1.- Azaña, de cara a Alcalá, al norte (como está)

      
    Y cuando llegó la democracia a tu pueblo, que decías, llevaríamos siete años de ayuntamientos democráticos, van y te plantan a ti allí, en el anfi­teatro, junto a la Ronda Fiscal, que no estaba mal y tal, por aquello de que tú eras primero orador, des­pués presidente de la Repú­blica, lo que fuera, pero pri­mero orador. Hasta el pro­pio Pepe Noja, recuerdo, el día de la inauguración dijo que nunca una obra escultó­rica suya había encontrado mejor ubicación. En el centro geométrico del anfiteatro queda una rejilla con pozo retumbante, contra el que los niños del barrio gritan “culo” y “puta”, reviniendo los culos y las putas abombados. Ese pozo de la voz empanada era tuyo, Manolo. Es la voz de tu voz, el hoyo de tu olla.



     Pero es que los símbolos, en estos casos, hay que saber hacerlos operativos, funcionales, y aquel auditorio, tal cual, era sólo para ti, hijo, por colocarlo en la esquina de mayor es­trépito, a ti que te gustaba tanto el «silencio alcalaíno». Gastaste mucho cemento. Creo que cuatro veces se hizo y se rehizo en parte aquella olla, que si el tono blanco o la inclinación circundante que se quería. Y después para ná, porque para arre­glarte el cuerpo, van y te plantan en la rotonda verde de espaldas a los que entran. Están poniendo en evidencia tu proverbial hosquedad, tu falta de hospitalidad, de aco­gimiento. No estabas nunca para recibir, dicen, y a los que tenías delante querías perderlos de vista. Eso hicieron contigo, a los que miras de frente les dices: ¡puerta! ¡puerta!



     Ahí te han colocado, mirando a Alcalá, de cara al dogma, defecto propio del orador, que en­sarta y ensarta sin ser interrumpido. Ahí no serás nunca interceptado por el relativismo de los que llegan, por las ideas nuevas de los que también piensan. Ahí estás tú en tu monocorde soliloquio de la sonora voz complutense, la misma que clamó encrespada en el Congreso, en teatros y circos, en ayuntamientos, en balcones, en los campos abiertos de Mestalla, Baracaldo y Comillas de Madrid. Tu escuela retórica fue el Ateneo. Ya te lo dije: primero, orador. Ahí está tu voz aislada, unívoca, sorda, dale que dale, de espaldas al flujo de la realidad, No lo digo yo, te lo es­tán diciendo tus incondicionales.

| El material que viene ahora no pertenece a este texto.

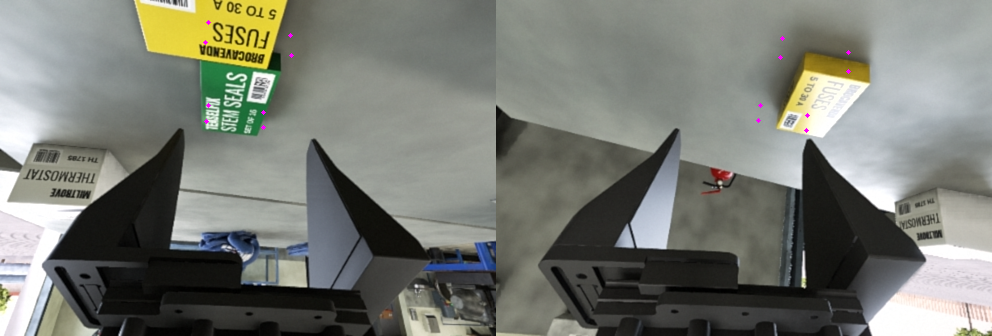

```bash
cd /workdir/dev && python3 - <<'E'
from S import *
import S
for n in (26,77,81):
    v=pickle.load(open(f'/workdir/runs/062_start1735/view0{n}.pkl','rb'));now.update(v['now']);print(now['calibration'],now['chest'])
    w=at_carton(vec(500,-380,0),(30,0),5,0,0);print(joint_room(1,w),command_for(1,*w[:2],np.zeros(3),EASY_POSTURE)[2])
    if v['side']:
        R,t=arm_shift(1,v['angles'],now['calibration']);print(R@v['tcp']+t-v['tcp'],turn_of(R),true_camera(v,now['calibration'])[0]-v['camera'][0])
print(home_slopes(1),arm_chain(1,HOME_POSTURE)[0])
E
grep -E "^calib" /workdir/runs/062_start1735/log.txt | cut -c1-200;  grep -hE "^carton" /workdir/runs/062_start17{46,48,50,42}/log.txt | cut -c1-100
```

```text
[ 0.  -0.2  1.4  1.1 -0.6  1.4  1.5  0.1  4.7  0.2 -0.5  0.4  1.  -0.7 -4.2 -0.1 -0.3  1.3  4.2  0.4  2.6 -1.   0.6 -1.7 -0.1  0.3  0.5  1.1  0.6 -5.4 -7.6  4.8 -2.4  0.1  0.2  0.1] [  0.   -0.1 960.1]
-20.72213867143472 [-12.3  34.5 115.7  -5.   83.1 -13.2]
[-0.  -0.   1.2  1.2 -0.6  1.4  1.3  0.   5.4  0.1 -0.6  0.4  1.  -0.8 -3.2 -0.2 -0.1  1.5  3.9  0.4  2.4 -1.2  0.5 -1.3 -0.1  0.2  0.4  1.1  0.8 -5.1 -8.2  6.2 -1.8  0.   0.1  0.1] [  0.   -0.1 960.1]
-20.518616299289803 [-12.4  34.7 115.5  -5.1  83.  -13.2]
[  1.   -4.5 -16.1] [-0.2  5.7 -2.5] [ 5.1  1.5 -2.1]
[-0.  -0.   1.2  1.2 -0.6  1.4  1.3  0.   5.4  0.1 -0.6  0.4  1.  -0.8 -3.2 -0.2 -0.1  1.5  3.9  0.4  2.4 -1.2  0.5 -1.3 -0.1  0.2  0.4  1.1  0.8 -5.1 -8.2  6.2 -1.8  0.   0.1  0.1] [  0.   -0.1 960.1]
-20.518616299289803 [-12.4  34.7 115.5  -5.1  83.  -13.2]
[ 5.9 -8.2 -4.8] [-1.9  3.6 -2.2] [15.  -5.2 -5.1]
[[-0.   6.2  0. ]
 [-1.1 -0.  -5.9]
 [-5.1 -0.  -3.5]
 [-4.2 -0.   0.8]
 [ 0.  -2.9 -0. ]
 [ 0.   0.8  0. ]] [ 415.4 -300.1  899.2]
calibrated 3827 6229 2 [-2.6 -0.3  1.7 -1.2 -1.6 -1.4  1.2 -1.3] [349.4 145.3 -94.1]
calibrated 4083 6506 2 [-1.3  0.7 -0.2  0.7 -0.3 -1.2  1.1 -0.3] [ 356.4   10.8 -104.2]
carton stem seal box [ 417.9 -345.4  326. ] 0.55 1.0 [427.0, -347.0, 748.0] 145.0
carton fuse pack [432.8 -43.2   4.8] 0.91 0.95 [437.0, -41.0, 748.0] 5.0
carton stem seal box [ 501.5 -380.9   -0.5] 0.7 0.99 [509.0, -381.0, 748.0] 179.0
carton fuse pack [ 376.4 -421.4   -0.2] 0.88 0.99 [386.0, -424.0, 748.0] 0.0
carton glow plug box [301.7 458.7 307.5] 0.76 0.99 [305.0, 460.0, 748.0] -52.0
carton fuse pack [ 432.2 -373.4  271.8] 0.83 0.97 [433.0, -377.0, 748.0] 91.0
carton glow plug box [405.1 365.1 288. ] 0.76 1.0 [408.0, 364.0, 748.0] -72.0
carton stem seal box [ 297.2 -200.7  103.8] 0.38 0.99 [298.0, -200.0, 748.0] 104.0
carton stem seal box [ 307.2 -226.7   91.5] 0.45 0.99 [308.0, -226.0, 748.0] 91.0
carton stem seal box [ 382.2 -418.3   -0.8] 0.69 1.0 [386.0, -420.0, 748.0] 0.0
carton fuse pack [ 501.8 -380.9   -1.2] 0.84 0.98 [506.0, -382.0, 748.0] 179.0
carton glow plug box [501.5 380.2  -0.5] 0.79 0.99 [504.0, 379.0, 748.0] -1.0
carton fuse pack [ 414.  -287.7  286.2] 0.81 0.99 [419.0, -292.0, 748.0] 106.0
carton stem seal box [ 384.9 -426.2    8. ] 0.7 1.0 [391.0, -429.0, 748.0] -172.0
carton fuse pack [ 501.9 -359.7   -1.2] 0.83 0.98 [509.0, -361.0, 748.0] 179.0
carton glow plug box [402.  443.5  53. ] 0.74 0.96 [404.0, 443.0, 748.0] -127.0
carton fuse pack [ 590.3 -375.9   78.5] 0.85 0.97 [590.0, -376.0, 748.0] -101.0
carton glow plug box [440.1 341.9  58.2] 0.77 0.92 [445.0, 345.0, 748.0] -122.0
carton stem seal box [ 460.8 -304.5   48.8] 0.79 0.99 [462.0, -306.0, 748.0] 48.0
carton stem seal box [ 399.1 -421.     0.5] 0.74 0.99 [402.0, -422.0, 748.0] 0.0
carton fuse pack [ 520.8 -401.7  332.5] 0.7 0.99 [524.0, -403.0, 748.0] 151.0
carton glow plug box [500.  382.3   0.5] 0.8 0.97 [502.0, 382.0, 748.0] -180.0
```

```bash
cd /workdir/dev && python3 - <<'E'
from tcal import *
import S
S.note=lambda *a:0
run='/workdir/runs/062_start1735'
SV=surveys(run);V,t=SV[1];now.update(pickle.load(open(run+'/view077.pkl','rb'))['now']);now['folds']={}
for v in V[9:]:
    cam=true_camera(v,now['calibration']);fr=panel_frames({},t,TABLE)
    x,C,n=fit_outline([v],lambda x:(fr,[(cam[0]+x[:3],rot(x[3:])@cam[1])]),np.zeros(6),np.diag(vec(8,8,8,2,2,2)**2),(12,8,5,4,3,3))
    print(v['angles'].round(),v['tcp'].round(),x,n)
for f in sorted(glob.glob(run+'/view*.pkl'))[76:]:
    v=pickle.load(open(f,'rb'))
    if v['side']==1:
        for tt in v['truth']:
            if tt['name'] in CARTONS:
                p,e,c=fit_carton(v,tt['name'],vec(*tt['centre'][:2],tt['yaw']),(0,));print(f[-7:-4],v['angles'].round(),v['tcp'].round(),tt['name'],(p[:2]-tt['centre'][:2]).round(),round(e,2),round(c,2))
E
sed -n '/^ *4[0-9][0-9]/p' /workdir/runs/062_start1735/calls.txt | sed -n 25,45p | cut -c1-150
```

     Dejaste obra literaria alcalaína como para poder mirar de frente, así, a Alcalá. Además de tu pluma en los ricos periódicos locales —fuiste promotor de Brisas del Henares— y de tus referencias en El jardín de los frailes, tu novela Fresdeval transcurre en Alcalá. Hay que reconocer el fervor alcalaíno de tu juventud. Tenías treinta años cuando pronunciaste aquel discurso en el banquete de homenaje al diputado conservador alcalaíno Lucas del Campo (precio popular, 5 pesetas). Pisaste allí las palabras como huevos. Pero de ti dijiste: “Yo soy alcalaíno de raza, alcalaíno por los cuatro costados: tengo en mi casa una tradición de amor y de servicios prestados a este pueblo…” Pero con el tiempo, tu obra, como tu mirada, se hizo suburbiana, rebelde, crítica, la que ahora te eterniza y se oxida en la intemperie.

     
     


2.- Azaña colocado de cara a “Nuevo Alcalá”, al sur

     
     ¿Te acuerdas de aquel gran alcalaíno y alcalde que se llamó Huerta Calopa? ¿Te acuerdas? Te lo topaste un día en Madrid en la cuesta de Moyano, de libros ambos, y le espetaste que había tres cosas con las que no comulgabas: «La Iglesia, el Ejército y Alcalá». A poco rueda por la cuesta el bueno de don José Félix, a quien le faltó tiempo para divulgarlo.

    

      Ahora te han colocado de espaldas a Alcalá, como te corresponde. Nunca demos­traste, la verdad, excesivos entusiasmos por tu cuna: aquel provincianismo ram­plón, aquellos cinco años perdidos junto a tu hermano Gregorio en la fábrica de la luz y la Cerámica, que te hicieron saltar de aquí como un basilisco. Incluso cuando alguna vez te referis­te a la obra de tu padre, la historia más completa que de Alcalá se ha escrito, si no era lo tuyo desdén, tenía al me­nos el aire de estar de vuel­ta de todo eso. Nadie dirá que no está Alcalá en tu obra, pero no es el Alcalá de las esencias de los dos volúmenes de tu padre, es el tuyo el Alcalá coloquial y suburbial de los esquiladores de la Puerta de Madrid que hablan con las bestias, el de los pescateros y matarifes de la calle de la Pescadería, el de la soldadesca que sufre el tábano del prostíbulo de Carmen Descalzo, el del canónigo que murió de un atracón de sandía y aquel desvencijado personaje que, entre los restos del histórico naufragio universitario, recitaba a Horacio por las calles.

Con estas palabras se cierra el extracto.